The specific elicitation procedures I used might be usable for rapid evaluation setups, for going from zero to some evaluation, or for identifying disagreements. For weighty decisions, I would recommend more time-intensive approaches, like explicitly modelling the pathways to impact.
Background and motivation
This experiment follows up on past work around relative values (1, 2, 3) and more generally on work to better estimate values. The aim of this research direction is to explore a possibly scalable way of producing estimates and evaluations. If successful, this would bring utilitarianism and/or longtermism closer to producing practical guidance around more topics, which has been a recurring thread in my work in the last few years.
Methodology
My methodology was as follows:
- I selected a group of participants whose judgment I consider to be good.
- I selected a number of grants which I thought would be suitable for testing purposes.
- Participants familiarized themselves with the grants and with what exactly they ought to be estimating.
- Participants made their own initial estimates using two different methods:
- Method 1: Using a utility function extractor app.
- Method 2: Making a “hierarchical tree” of estimates.
- For each participant, I aggregated and/or showed their two estimates side by side, and asked them to make a best guess estimate.
- I took their best guess estimates, and held a discussion going through each grant, making participants discuss their viewpoints when they had some disagreements.
- After holding the discussion, I asked participants to make new estimates.
Overall, the participants took about two to three hours each to complete this process, roughly divided as follows:
- 10 to 30 mins to familiarize themselves with the estimation target and to re-familiarize themselves with the grants
- 20 to 40 mins to do the two initial estimates
- 5 to 30 mins to give their first best guess estimate after seeing the result of the two different methods
- 1h to hold a discussion
- 5 to 30 mins to give their resulting best guess estimate
The rest of this section goes through these steps individually.
Selection of participants
I selected participants by asking friends or colleagues whose judgment I trust, and who had some expertise or knowledge of AI safety. In particular, I selected participants who would be somewhat familiar with Open Philanthropy grants, because otherwise the time required for research would have been too onerous.
The participants were Gavin Leech, Misha Yagudin, Ozzie Gooen, Jaime Sevilla, Daniel Filan and another participant who prefers to remain anonymous.

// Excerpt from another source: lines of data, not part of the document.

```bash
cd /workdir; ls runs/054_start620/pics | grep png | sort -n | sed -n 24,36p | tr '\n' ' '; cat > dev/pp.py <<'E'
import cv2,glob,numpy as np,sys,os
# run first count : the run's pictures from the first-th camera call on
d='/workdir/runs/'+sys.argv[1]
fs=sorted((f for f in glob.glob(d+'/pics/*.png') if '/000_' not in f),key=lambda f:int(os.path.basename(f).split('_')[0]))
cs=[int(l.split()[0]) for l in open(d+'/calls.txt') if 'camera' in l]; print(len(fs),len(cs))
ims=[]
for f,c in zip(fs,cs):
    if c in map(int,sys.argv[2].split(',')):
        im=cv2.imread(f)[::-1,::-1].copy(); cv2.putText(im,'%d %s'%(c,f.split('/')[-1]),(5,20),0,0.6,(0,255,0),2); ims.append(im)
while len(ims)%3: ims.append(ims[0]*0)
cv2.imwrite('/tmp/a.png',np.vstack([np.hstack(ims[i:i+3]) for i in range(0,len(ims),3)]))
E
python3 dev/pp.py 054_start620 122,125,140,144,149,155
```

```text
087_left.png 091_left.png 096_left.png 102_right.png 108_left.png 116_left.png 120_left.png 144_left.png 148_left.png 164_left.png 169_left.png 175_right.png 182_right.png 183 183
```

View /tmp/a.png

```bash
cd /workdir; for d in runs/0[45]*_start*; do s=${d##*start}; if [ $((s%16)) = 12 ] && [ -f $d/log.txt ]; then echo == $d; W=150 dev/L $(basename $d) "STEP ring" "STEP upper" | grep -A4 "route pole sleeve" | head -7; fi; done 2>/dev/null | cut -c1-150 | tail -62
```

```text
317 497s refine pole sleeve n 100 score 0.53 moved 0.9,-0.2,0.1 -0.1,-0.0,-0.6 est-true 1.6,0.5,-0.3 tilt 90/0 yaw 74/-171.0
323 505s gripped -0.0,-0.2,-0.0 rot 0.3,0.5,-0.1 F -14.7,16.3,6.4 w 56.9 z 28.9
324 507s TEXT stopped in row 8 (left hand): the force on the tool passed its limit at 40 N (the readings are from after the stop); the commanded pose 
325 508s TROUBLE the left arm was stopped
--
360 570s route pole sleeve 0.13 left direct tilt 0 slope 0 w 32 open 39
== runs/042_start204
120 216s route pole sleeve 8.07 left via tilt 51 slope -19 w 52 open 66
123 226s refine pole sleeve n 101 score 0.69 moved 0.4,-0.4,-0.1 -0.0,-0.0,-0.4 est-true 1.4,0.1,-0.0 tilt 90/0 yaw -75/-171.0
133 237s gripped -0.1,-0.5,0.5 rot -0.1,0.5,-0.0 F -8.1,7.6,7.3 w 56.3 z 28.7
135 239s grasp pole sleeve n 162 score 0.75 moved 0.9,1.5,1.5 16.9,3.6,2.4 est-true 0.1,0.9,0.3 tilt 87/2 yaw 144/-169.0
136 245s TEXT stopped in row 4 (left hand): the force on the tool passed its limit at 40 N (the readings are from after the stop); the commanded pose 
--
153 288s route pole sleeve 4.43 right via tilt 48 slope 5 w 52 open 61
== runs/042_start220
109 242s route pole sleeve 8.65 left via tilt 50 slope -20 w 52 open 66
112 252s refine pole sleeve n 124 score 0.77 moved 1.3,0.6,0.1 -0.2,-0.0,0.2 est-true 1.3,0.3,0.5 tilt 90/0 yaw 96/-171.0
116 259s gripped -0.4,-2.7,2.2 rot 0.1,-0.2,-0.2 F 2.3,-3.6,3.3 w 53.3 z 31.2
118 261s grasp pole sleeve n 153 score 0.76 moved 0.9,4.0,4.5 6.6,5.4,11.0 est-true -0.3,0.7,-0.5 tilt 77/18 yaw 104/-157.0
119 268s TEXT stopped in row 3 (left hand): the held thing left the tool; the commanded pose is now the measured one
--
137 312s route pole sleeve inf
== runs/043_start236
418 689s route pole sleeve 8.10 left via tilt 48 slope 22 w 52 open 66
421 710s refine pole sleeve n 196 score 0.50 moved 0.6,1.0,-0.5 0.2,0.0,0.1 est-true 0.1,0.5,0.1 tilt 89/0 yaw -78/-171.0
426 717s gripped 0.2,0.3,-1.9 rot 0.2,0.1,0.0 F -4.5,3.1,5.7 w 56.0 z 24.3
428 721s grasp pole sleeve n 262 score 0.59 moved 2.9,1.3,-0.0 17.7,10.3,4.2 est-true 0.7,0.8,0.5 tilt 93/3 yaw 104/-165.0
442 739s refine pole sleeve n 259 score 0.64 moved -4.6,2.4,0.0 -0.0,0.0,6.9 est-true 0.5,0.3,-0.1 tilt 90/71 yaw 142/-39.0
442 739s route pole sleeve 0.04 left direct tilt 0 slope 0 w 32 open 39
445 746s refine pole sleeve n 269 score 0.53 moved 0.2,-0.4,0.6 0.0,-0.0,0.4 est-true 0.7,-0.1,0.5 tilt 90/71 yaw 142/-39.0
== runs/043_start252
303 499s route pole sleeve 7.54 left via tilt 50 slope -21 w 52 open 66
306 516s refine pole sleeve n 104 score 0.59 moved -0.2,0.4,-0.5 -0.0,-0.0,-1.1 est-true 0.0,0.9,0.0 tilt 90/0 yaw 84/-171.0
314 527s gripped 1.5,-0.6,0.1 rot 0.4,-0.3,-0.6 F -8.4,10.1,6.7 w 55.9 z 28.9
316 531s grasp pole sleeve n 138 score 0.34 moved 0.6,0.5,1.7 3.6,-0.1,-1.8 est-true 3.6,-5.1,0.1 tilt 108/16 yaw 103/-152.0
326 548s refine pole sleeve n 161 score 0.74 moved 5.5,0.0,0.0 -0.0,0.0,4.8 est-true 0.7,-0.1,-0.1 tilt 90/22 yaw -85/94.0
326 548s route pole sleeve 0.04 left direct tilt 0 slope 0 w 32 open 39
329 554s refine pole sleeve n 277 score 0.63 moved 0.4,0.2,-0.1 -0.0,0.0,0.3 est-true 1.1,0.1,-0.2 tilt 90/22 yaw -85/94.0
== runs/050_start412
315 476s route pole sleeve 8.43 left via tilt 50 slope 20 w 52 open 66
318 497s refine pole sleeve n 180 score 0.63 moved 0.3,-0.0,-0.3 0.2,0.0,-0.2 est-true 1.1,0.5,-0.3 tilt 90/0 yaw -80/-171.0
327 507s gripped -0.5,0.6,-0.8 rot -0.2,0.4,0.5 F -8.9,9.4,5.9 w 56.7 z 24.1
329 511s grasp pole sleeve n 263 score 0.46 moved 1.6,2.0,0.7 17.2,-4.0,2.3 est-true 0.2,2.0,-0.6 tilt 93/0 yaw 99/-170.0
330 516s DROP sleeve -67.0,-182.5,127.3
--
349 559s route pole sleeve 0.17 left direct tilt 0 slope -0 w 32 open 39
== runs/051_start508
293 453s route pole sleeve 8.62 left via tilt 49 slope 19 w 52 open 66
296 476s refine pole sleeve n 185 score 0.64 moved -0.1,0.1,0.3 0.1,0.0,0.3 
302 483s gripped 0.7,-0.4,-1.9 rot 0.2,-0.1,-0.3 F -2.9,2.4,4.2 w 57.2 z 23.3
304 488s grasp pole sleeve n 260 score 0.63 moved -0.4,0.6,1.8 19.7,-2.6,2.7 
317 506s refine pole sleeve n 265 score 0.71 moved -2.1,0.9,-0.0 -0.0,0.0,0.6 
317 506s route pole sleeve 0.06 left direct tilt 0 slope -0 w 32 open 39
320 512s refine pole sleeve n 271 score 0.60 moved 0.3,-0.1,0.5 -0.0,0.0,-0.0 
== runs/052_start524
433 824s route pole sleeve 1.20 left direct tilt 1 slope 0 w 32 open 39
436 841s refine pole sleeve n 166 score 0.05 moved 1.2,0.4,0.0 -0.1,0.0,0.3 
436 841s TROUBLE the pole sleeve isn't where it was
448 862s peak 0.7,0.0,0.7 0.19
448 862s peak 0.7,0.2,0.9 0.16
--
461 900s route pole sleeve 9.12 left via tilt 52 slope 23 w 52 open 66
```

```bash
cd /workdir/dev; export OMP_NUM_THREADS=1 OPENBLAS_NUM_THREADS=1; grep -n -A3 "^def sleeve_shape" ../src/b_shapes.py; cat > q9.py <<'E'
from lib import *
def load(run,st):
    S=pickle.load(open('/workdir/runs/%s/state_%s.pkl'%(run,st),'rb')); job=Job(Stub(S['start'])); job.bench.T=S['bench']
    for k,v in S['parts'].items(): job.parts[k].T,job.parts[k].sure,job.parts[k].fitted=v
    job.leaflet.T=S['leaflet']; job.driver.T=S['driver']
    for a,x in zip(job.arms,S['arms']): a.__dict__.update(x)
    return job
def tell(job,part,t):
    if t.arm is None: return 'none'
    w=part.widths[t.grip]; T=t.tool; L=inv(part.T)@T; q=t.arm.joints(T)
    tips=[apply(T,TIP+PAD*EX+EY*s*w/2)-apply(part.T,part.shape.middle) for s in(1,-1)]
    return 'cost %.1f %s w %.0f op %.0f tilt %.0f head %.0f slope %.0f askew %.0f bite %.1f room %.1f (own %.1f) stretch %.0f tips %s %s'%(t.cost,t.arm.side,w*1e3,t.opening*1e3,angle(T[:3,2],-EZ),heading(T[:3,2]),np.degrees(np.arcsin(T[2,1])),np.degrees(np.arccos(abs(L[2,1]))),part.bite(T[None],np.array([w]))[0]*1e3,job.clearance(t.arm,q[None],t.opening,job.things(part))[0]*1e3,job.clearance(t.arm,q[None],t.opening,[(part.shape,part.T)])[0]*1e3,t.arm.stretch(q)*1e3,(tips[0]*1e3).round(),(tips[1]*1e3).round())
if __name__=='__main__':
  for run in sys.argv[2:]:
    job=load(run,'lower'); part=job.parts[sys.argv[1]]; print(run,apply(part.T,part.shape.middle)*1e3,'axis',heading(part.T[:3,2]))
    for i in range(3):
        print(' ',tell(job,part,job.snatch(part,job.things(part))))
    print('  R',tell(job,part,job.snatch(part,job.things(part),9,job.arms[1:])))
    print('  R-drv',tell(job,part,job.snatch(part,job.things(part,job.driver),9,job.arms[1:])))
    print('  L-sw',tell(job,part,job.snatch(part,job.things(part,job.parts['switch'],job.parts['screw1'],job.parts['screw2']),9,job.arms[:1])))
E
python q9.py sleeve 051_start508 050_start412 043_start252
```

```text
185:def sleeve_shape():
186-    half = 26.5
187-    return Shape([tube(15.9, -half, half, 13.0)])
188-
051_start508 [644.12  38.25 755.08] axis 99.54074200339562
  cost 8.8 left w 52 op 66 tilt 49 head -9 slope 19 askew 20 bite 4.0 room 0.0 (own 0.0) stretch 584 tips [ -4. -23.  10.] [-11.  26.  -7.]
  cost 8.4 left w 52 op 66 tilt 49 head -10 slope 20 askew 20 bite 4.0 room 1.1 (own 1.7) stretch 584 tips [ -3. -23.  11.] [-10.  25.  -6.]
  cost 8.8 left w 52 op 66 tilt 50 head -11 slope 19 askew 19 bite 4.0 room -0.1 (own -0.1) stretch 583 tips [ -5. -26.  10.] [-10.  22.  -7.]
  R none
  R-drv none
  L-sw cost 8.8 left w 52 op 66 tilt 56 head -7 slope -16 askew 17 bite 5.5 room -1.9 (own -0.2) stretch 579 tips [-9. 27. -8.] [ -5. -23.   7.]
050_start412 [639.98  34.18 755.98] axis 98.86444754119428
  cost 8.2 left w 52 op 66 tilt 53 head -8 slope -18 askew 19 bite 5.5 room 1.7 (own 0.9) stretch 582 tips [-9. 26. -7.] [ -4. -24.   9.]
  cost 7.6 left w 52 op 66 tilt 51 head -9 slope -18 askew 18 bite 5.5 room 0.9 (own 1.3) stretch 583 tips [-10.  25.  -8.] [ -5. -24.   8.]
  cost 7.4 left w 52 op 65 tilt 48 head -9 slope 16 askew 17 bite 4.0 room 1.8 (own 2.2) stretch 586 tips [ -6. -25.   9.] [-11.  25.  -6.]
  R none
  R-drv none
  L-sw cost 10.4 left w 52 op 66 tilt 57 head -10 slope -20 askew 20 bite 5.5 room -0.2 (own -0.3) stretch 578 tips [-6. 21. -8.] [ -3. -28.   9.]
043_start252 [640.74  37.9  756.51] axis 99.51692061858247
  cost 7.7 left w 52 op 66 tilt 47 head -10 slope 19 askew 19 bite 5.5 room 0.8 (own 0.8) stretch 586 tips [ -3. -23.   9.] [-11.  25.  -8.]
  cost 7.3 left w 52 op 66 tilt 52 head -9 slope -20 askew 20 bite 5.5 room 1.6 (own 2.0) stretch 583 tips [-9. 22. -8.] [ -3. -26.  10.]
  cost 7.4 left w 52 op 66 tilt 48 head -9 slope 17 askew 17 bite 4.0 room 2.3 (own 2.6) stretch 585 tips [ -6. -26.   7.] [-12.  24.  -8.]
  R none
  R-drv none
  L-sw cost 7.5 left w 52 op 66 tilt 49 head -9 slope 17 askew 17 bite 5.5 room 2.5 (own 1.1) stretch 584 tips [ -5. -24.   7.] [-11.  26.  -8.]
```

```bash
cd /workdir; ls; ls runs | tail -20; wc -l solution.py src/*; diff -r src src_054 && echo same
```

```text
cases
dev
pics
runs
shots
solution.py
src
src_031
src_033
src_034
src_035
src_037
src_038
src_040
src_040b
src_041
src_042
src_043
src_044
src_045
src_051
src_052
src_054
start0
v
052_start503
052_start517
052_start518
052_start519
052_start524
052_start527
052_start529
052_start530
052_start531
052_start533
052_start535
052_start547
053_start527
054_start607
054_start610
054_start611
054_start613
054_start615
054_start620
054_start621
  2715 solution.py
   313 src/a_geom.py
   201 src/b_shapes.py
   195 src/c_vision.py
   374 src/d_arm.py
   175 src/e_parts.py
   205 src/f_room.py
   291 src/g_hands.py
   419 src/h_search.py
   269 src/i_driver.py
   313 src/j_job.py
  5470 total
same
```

Note that one participant didn’t participate in all the rounds, which is why some summaries contain only five datapoints.
Selection of grants
The grants I selected were:
- AI Impacts — General Support (2018): $100,000
- Machine Intelligence Research Institute — AI Safety Retraining Program: $150,000
- Open Phil AI Fellowship — 2018 Class: $1,135,000
- Ought — General Support (2018): $525,000
- Oxford University — Research on the Global Politics of AI: $429,770
- Stanford University — Machine Learning Security Research Led by Dan Boneh and Florian Tramer: $100,000
- UC Berkeley — AI Safety Research (2018): $1,145,000
- Wilson Center — AI Policy Seminar Series: $400,000
These are all the grants that Open Philanthropy made to reduce AI risk in 2018 above a threshold of $10k, according to their database. The year these grants were made is long enough ago that we have some information about their success.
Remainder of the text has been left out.